New York Department of Labor's Payroll Debit Card Regulations Deemed Invalid

In September 2016, the New York State Department of Labor (NYSDOL) issued regulations adding notice and consent requirements for employers who use payroll debit cards or direct deposit as a method of paying their employees. NYSDOL also issued additional regulations for employers using payroll debit cards, requiring them to:
  • provide access to at least one ATM within a reasonable distance from an employee’s place of employment or home that offers free withdrawals;
  • provide a method for withdrawing funds without paying a fee; and
  • ensure no fees are imposed on employees using the card for receipt of wages, point-of-sale transactions, overdrafts, account inactivity, statement production, account closing or replacement cards.
The regulations were to go into effect March 7, 2017; however, on February 16, the New York State Industrial Board of Appeals, an independent agency tasked with reviewing the reasonableness and validity of NYSDOL rules, determined that NYSDOL’s payroll debit card regulations were mostly invalid because they exceeded the scope of the agency’s rulemaking authority. While NYSDOL has the authority to create regulations necessary and proper to the enforcement of New York’s labor laws, the regulation of banks and financial institutions is within the sole purview of the Department of Financial Services.

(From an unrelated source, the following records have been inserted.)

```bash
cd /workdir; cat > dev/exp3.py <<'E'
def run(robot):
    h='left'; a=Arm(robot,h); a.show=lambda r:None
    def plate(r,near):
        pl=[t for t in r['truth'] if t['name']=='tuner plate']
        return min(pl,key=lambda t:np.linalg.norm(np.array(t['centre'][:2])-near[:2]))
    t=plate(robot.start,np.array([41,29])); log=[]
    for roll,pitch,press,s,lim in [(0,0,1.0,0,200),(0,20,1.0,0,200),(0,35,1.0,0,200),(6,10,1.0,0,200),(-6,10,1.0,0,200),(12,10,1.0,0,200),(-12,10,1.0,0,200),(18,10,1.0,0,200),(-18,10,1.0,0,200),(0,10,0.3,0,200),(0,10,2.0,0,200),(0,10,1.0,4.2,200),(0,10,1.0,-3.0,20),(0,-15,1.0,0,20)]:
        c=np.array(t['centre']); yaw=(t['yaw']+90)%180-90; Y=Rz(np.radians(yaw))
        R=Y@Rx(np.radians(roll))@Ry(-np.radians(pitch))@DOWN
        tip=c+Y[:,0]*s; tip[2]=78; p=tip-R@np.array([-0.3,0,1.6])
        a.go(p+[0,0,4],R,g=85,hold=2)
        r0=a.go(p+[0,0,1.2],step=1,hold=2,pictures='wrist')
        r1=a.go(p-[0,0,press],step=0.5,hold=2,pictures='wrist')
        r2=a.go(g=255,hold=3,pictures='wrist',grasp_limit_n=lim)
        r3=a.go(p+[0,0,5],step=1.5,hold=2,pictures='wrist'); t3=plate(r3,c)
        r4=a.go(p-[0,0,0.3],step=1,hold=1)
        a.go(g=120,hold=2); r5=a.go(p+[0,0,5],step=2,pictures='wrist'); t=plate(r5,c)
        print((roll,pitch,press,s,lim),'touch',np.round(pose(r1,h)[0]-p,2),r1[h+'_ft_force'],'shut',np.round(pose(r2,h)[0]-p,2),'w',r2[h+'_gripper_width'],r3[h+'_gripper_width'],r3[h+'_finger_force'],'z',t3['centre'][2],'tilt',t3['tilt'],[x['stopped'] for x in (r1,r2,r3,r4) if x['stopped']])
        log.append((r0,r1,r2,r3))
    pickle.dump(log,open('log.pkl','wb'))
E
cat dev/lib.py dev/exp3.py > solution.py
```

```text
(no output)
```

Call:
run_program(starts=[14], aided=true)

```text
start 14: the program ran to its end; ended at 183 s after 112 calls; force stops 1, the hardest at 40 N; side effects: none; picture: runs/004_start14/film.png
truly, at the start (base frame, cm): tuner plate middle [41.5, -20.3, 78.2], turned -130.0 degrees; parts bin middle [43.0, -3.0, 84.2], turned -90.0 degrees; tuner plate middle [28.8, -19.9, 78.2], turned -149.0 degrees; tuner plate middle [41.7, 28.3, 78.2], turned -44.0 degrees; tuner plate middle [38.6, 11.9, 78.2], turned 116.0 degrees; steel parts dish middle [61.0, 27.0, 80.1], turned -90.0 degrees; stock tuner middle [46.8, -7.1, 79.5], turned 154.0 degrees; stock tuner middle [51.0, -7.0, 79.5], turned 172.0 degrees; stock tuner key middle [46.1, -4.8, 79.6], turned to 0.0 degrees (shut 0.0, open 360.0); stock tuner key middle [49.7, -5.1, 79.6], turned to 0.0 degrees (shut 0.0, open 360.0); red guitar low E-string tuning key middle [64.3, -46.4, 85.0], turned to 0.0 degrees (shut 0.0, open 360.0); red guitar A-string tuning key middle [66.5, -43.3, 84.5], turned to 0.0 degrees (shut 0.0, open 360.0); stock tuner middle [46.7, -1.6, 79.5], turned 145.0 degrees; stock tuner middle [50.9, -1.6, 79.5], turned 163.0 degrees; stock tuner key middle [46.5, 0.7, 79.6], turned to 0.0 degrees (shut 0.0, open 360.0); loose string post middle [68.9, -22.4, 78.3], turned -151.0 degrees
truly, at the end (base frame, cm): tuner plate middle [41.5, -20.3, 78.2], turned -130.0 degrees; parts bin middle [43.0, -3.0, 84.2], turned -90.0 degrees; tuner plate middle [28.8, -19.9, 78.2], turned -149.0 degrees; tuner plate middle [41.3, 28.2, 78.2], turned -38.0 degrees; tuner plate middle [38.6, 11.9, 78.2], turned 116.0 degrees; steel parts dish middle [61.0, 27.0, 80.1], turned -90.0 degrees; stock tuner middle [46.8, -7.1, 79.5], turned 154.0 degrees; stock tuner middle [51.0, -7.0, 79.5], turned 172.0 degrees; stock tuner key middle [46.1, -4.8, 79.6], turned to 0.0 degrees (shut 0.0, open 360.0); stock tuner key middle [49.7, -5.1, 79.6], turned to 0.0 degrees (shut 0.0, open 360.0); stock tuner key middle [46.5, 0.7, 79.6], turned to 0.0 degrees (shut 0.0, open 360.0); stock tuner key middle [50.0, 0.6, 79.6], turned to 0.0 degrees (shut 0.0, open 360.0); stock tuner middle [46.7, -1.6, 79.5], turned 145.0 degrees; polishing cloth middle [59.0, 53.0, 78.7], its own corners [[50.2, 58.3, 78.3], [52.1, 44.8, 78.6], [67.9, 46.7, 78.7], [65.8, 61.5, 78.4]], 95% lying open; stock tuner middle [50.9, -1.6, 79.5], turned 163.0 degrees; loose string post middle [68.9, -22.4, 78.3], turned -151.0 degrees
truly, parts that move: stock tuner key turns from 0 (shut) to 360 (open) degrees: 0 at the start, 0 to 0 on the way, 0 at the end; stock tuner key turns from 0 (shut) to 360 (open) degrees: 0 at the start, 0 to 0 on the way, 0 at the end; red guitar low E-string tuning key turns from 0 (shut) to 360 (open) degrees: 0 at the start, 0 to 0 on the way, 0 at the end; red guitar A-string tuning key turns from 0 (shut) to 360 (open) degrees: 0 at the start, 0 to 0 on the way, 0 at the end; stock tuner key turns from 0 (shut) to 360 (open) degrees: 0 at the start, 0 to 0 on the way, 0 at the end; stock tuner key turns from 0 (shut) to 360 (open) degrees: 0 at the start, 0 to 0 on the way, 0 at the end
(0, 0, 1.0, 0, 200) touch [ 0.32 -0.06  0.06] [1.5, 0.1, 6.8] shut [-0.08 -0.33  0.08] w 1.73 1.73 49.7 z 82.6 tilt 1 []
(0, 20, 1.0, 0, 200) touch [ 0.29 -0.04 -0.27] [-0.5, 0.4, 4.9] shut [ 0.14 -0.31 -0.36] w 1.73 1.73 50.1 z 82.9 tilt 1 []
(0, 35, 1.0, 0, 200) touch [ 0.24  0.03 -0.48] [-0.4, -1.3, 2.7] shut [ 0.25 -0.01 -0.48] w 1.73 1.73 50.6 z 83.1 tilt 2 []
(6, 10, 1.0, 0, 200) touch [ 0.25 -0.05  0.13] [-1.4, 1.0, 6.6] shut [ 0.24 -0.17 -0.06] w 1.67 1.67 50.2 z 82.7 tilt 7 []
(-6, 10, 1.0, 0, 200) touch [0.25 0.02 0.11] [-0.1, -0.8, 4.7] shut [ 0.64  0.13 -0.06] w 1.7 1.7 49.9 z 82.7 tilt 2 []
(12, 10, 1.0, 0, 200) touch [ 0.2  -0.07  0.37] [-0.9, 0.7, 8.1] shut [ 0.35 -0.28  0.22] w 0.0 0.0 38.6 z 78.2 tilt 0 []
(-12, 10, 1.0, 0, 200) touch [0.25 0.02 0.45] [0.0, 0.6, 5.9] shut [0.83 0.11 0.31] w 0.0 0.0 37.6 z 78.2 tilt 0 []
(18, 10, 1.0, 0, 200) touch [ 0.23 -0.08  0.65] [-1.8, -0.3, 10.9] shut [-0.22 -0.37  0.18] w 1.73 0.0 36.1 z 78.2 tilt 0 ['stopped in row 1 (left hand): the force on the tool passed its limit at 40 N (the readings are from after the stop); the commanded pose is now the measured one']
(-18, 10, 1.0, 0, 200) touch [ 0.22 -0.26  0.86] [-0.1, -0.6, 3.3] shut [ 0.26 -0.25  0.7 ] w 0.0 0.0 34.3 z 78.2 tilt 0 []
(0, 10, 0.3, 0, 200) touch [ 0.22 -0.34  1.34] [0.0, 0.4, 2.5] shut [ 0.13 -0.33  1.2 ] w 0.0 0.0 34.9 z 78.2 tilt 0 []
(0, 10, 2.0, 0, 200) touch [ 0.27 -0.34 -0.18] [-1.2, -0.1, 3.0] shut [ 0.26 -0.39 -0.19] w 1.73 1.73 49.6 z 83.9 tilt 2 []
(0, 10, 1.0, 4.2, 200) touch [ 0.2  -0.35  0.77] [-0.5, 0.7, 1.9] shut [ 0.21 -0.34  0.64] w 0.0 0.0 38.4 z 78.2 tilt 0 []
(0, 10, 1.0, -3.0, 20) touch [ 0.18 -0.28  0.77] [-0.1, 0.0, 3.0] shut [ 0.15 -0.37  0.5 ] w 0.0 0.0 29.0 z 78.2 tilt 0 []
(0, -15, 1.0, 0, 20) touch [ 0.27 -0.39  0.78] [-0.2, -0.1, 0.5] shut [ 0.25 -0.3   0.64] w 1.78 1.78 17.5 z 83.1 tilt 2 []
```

The board found the regulation of fees associated with payroll debit cards falls within the scope of the authority of the Department of Financial Services because the proposed regulations exceeded the employment relationship and stretched into the realm of banking law, which is outside NYSDOL’s sphere of competence and expertise.

The board recognized that the payroll debit card regulations were created in response to a legitimate concern—that low-wage workers without traditional bank accounts could be coerced into accepting payment via payroll debit cards, the use of which can significantly lower payroll costs for employers. To that end, the board upheld the portions of the regulations preventing employers from charging any direct or indirect fees to employees to access their wages. However, the portions of the regulations prohibiting financial institutions from charging fees to employees using payroll debit cards were overturned.

The board’s opinion did not affect the notice and consent requirements of the regulations. Those portions of the law went into effect in March 2017 as planned.